Under French civil law, the standard limitation period for contractual claims — including EU261 compensation — is 5 years from the date of the disruption. This is one of the more generous limitation periods in the EU. However, evidence becomes harder to gather as time passes, and Corsairfly's flight records may be more difficult to access years later. We recommend filing your claim as soon as possible after the disruption. If you are claiming from another EU country, local limitation periods may be shorter — Germany allows 3 years, while the UK (for flights departing from UK airports) allows 6 years.
Does Corsairfly have to pay compensation if my flight was a charter booking?
Yes. EU Regulation 261/2004 applies equally to charter flights and scheduled flights. The fact that you booked through a tour operator or as part of a package holiday does not reduce or remove your right to EU261 compensation. Corsairfly, as the operating carrier, bears responsibility for compensation regardless of how you purchased your ticket. Many passengers on charter tours are unaware of this right, which is why claim acceptance rates for Corsairfly charter disruptions are lower than for scheduled flights — but the legal entitlement is identical.

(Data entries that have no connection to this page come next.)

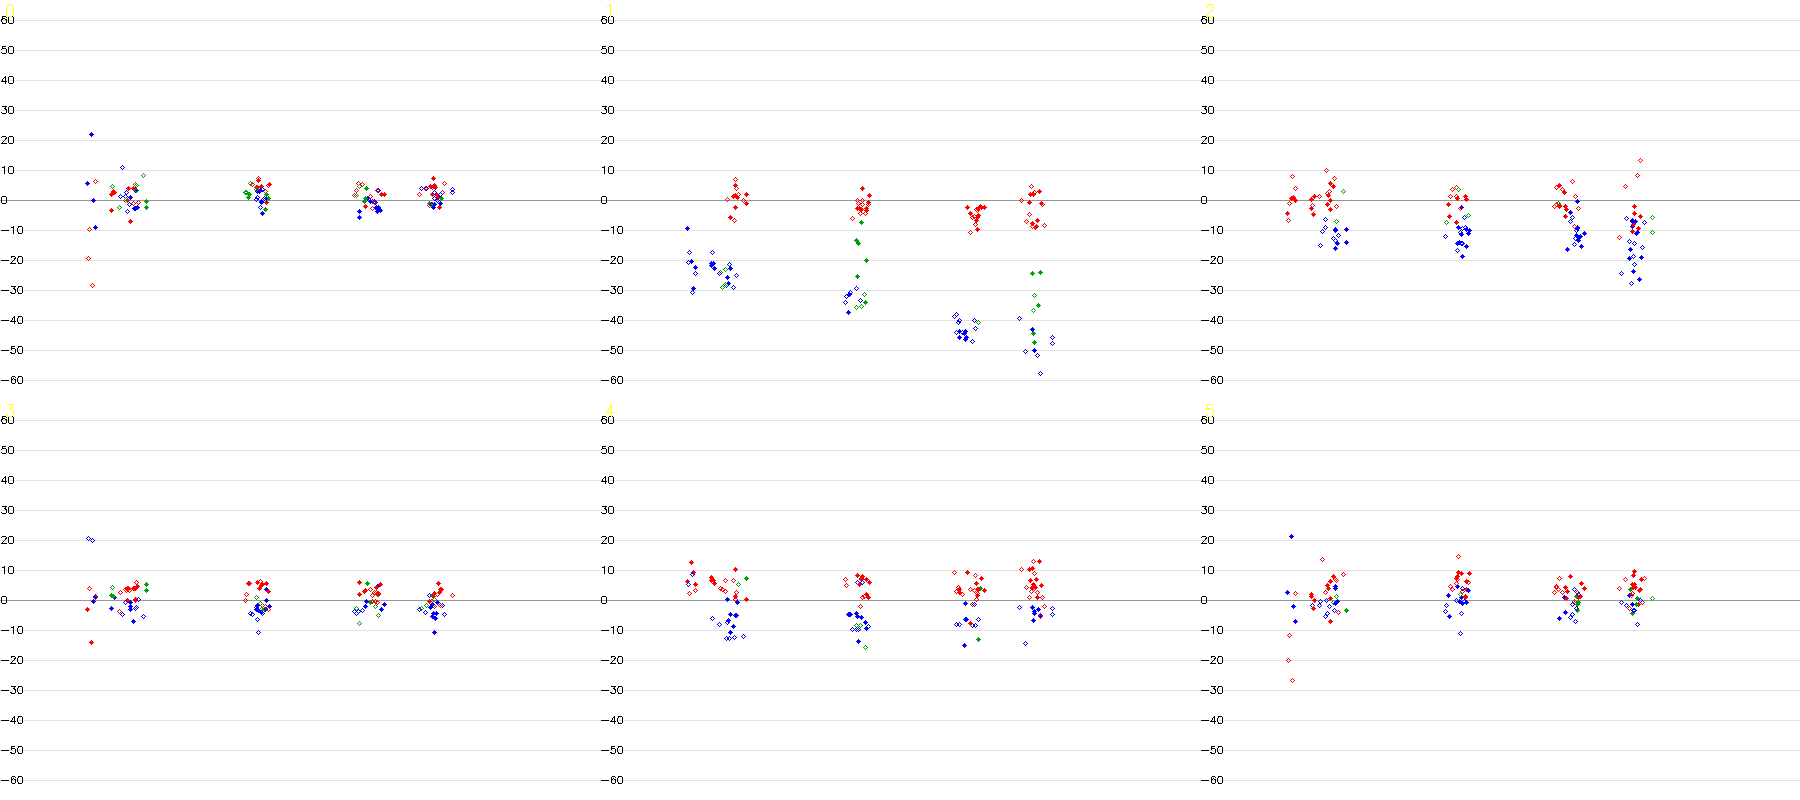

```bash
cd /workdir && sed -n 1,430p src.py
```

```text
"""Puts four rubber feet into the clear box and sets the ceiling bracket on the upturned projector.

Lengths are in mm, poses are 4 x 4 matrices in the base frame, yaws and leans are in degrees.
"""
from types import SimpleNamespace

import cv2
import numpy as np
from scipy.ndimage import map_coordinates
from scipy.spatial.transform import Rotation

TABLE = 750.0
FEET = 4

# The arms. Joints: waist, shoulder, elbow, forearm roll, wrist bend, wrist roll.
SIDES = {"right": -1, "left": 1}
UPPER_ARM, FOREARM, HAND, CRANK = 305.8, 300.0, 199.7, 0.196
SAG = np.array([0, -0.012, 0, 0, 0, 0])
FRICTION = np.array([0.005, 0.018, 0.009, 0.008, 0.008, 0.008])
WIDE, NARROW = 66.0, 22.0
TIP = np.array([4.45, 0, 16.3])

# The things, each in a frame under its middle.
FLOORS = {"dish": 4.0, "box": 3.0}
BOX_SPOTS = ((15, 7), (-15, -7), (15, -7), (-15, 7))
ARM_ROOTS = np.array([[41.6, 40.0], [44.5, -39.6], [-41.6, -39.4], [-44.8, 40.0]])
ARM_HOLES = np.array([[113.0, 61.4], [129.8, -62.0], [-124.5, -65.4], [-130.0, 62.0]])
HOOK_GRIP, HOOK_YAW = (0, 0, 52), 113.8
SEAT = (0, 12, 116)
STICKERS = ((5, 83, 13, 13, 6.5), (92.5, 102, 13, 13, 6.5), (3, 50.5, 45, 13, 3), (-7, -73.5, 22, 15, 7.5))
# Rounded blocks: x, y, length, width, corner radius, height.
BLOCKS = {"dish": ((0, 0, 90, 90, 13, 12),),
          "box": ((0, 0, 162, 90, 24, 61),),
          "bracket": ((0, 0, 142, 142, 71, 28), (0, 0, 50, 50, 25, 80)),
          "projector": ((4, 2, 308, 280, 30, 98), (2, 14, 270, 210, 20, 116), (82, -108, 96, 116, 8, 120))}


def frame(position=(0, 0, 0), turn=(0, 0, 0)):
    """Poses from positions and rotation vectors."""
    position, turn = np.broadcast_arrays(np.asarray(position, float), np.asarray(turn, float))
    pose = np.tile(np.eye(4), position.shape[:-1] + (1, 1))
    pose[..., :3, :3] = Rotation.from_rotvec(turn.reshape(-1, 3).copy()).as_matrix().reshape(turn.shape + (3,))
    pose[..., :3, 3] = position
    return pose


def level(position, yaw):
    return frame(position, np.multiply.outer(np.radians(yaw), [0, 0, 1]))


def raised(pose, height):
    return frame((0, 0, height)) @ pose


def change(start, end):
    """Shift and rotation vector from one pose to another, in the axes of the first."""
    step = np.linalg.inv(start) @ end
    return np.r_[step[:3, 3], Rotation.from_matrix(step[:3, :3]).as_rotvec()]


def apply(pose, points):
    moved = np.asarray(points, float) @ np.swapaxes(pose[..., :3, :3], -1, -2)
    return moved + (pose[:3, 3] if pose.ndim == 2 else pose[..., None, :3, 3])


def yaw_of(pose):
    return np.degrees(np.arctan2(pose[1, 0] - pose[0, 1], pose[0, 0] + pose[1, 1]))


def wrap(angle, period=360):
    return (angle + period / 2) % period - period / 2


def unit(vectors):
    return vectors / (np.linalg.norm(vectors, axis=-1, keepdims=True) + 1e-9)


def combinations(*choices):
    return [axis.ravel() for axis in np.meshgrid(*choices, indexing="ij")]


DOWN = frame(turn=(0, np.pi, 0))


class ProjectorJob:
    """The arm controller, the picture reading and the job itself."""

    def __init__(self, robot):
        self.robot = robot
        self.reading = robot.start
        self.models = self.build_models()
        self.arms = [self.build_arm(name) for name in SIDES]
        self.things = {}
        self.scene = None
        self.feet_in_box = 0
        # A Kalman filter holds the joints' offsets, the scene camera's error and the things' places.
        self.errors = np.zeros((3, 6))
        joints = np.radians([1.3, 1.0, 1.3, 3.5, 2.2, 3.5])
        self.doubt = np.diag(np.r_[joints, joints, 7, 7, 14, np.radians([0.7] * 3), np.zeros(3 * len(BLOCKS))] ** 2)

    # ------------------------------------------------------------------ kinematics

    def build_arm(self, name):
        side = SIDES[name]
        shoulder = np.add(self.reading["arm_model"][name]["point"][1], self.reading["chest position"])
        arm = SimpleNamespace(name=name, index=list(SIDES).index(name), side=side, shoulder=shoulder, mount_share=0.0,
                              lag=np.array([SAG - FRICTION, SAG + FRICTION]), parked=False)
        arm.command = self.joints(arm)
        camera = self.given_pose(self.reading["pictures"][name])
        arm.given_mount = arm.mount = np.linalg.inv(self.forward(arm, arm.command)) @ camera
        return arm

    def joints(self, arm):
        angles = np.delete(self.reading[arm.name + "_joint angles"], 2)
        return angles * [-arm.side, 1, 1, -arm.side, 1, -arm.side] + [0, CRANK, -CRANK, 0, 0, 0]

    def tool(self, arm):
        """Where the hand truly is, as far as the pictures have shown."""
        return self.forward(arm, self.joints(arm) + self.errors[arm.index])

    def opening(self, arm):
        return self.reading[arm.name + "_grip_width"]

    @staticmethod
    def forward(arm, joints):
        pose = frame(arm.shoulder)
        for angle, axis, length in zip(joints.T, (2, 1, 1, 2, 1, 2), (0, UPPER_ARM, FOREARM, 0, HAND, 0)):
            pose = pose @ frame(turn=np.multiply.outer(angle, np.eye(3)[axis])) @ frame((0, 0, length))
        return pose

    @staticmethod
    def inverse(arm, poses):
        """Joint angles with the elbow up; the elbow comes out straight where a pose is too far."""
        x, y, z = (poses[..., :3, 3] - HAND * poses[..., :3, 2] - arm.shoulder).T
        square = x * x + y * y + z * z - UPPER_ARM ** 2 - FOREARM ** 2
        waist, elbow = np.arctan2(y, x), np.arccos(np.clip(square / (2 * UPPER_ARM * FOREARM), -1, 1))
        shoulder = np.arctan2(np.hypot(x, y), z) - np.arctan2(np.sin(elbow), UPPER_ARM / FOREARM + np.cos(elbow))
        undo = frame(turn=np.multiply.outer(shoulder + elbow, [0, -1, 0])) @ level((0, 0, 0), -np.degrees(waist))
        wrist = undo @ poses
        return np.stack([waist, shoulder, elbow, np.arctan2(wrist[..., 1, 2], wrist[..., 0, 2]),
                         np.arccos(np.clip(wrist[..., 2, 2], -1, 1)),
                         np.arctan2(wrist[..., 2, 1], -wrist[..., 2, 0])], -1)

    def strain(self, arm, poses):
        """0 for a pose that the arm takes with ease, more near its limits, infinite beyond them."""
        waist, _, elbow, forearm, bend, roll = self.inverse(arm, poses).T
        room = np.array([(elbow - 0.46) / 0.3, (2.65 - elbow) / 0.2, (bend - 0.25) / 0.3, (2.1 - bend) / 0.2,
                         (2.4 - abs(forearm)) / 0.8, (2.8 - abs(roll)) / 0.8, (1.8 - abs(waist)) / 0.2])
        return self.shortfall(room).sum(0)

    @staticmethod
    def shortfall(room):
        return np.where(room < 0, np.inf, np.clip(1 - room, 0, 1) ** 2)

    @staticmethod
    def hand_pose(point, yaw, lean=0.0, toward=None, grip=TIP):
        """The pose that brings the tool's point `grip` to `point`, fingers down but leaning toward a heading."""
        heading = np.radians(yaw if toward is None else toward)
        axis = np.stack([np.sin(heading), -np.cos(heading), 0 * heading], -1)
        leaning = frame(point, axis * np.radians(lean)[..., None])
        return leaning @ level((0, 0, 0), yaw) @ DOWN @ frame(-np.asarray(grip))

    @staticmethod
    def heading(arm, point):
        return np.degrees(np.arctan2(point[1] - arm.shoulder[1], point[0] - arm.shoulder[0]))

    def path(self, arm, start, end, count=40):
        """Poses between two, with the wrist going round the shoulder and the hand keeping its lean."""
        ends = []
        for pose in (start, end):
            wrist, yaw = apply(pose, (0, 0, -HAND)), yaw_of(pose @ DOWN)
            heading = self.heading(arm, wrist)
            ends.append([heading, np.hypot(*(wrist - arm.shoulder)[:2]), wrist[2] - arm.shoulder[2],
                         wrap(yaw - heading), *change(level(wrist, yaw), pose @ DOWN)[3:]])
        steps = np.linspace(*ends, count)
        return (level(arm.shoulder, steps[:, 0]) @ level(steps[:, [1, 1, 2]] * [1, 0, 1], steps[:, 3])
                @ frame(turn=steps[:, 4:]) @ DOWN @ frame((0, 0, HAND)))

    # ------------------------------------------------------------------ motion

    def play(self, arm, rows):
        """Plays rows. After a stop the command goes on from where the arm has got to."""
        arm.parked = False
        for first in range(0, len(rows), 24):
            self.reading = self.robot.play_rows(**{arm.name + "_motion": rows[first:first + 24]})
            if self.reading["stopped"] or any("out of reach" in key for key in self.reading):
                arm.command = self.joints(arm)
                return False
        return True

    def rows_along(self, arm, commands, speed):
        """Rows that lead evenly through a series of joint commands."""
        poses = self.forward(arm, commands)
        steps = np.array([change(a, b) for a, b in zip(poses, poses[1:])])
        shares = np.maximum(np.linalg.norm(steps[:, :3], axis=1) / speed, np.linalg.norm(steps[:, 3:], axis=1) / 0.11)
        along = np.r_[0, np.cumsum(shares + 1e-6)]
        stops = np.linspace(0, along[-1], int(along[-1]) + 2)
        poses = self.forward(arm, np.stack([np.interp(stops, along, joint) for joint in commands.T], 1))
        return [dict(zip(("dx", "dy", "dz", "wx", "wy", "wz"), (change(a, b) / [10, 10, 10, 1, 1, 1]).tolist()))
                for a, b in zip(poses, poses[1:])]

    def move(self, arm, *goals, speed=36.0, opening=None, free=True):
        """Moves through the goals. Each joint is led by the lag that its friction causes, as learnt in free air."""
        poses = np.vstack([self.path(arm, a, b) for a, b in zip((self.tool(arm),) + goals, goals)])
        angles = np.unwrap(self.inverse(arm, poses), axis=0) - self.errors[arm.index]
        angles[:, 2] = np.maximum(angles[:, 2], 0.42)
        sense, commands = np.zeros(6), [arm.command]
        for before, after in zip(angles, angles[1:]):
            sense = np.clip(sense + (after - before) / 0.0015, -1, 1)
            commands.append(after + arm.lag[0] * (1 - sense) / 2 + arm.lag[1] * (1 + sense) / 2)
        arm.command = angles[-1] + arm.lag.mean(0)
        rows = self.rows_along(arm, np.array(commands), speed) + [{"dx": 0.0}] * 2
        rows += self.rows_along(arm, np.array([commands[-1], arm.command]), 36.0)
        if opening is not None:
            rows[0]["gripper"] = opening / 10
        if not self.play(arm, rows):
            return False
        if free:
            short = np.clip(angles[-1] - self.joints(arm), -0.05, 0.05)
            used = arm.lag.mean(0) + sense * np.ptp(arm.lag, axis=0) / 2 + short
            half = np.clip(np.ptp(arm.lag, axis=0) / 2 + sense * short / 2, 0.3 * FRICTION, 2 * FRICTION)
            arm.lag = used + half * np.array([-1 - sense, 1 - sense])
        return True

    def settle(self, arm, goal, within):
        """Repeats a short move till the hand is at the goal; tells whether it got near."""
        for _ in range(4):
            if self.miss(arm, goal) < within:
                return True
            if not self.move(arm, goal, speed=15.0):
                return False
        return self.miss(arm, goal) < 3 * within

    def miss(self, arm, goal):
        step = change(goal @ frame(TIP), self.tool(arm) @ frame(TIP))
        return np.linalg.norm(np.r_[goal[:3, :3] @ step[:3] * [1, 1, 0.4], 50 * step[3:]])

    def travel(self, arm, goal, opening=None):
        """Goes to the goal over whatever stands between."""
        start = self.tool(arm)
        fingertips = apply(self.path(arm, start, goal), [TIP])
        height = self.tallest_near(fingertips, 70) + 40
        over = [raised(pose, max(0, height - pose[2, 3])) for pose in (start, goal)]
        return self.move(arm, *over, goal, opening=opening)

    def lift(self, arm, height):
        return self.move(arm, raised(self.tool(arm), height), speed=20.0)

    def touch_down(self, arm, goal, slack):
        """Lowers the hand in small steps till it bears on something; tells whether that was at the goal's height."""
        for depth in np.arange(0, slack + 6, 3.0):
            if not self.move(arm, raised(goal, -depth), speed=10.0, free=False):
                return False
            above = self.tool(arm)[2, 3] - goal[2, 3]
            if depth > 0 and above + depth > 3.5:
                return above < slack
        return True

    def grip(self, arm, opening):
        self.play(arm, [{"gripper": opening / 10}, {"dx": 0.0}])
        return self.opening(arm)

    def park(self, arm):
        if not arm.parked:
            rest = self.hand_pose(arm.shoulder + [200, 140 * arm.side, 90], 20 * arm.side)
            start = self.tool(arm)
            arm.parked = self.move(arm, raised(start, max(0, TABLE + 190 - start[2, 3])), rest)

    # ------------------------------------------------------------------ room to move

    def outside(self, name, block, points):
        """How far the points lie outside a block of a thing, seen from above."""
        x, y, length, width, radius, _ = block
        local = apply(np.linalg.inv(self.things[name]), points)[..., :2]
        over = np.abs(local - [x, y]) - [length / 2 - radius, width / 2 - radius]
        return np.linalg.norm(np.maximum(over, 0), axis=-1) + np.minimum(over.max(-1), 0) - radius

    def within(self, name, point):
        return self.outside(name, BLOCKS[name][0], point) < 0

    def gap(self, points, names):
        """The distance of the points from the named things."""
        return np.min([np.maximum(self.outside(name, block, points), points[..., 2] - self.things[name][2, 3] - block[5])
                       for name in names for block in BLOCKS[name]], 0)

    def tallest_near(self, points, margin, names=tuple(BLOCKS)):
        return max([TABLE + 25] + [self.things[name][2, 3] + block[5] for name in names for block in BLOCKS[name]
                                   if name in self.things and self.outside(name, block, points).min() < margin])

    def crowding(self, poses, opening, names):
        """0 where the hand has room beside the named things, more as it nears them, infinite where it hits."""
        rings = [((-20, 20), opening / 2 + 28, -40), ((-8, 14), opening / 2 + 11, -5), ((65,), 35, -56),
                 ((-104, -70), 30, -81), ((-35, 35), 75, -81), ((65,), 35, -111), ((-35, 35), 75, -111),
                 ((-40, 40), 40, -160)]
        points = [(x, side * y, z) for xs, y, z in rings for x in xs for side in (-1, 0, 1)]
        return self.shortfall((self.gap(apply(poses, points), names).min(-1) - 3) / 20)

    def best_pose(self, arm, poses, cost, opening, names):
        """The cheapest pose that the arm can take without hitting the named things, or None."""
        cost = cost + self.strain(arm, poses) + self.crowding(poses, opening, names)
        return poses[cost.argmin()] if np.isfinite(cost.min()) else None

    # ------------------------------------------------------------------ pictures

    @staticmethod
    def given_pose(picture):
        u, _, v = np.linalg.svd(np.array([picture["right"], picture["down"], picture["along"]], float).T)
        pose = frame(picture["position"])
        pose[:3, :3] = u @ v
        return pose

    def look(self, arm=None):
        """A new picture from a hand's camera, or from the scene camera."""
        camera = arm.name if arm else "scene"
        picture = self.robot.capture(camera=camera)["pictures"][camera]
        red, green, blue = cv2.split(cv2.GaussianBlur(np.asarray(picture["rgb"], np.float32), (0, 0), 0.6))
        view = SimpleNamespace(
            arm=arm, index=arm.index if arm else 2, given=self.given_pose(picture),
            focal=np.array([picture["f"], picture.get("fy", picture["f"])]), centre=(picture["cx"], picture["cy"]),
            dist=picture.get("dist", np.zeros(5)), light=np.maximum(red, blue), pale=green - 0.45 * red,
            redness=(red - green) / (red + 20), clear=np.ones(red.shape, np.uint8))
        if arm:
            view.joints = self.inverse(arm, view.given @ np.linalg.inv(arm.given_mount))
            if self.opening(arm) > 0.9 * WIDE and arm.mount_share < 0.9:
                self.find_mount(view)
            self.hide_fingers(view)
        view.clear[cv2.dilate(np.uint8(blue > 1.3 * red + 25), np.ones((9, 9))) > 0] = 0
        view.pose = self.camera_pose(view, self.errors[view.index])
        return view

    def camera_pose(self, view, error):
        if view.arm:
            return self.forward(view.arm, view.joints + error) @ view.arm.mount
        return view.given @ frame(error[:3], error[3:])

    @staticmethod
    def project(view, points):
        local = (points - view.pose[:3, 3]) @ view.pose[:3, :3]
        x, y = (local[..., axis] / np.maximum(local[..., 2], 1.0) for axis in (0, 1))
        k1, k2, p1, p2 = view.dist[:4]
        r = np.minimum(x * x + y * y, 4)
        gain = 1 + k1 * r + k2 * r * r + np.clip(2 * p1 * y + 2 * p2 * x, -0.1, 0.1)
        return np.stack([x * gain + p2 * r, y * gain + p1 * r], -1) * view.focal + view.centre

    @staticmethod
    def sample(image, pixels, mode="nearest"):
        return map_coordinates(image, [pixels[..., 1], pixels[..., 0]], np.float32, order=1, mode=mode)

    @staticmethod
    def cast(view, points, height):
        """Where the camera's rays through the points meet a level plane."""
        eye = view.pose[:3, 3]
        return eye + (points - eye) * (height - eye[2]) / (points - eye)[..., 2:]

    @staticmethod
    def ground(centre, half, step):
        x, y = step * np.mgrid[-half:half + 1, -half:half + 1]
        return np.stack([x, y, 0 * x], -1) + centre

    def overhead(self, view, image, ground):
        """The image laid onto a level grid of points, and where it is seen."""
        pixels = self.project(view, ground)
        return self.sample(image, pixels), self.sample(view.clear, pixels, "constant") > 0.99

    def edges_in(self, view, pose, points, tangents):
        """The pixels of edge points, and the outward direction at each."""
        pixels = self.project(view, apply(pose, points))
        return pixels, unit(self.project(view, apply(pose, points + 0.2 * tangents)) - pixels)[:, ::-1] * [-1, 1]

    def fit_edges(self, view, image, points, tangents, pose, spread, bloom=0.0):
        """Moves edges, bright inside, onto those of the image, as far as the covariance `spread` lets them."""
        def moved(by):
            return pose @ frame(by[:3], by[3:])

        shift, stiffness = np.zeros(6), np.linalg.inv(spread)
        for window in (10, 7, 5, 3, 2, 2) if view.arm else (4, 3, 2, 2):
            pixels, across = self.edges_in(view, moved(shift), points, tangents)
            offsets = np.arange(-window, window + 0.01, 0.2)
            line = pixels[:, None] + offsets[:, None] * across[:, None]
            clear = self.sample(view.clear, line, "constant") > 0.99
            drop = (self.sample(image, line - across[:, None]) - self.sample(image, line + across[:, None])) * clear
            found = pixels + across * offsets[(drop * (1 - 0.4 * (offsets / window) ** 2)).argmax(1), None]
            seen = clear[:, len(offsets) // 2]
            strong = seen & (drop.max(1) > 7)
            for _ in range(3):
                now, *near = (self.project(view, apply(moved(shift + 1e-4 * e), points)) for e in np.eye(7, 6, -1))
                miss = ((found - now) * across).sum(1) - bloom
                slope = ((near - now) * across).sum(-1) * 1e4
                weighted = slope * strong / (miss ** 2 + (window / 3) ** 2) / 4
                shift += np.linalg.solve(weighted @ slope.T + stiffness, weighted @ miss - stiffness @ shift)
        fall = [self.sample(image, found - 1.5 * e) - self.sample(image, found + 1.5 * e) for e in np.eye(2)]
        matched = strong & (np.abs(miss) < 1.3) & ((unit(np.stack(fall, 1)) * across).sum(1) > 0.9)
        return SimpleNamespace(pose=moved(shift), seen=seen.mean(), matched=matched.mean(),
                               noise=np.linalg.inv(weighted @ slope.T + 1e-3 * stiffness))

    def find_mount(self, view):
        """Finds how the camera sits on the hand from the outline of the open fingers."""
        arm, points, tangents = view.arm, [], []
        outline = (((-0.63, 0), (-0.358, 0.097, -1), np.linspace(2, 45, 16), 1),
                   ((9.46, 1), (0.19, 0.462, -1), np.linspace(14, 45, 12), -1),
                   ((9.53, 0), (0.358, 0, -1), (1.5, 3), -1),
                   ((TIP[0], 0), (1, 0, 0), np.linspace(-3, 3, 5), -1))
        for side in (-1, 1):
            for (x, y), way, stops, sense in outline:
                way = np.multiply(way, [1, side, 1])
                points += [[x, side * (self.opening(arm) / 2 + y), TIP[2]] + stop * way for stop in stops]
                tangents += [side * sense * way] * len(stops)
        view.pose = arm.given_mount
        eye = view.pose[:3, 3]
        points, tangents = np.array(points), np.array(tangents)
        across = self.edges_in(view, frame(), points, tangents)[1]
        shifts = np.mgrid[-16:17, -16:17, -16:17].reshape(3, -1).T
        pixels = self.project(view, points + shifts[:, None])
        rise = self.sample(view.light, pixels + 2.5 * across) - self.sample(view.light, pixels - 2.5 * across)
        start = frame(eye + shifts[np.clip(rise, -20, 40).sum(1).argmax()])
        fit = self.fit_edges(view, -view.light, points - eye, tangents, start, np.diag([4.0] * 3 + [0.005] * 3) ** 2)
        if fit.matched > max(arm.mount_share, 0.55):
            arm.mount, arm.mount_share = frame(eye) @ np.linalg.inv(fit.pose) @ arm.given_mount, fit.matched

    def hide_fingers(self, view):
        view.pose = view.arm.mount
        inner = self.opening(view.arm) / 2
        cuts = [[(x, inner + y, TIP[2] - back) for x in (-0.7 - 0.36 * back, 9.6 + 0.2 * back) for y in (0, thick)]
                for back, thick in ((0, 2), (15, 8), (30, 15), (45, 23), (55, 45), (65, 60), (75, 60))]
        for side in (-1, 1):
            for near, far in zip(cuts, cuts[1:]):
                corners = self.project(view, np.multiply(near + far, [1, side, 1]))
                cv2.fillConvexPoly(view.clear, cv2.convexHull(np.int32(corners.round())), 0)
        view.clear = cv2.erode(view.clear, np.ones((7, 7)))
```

Can Corsairfly offer vouchers instead of cash compensation?
Corsairfly may offer travel vouchers as settlement, but you are not obligated to accept them. Under EU261/2004, you have the right to request cash payment (bank transfer or equivalent). Accepting a voucher is voluntary and should only be done if the voucher value equals or exceeds your legal entitlement and the terms are genuinely advantageous. Be aware that if you accept a voucher and Corsairfly subsequently ceases operations or the voucher expires unused, you may have no further recourse. Cash settlements provide certainty — we always advise passengers to request monetary compensation.
What right to care does Corsairfly owe me during a long delay?
EU261 requires Corsairfly to provide care and assistance proportionate to the waiting time. For delays of 2 hours or more on short-haul flights (up to 1,500 km), and delays of 3 hours or more on medium and long-haul routes, Corsairfly must provide free meals and refreshments, access to two telephone calls or emails, and — if an overnight stay becomes necessary — hotel accommodation and transport to and from the hotel. These rights apply even when extraordinary circumstances are the cause of the disruption. Corsairfly cannot make care conditional on you signing a waiver or foregoing your compensation rights.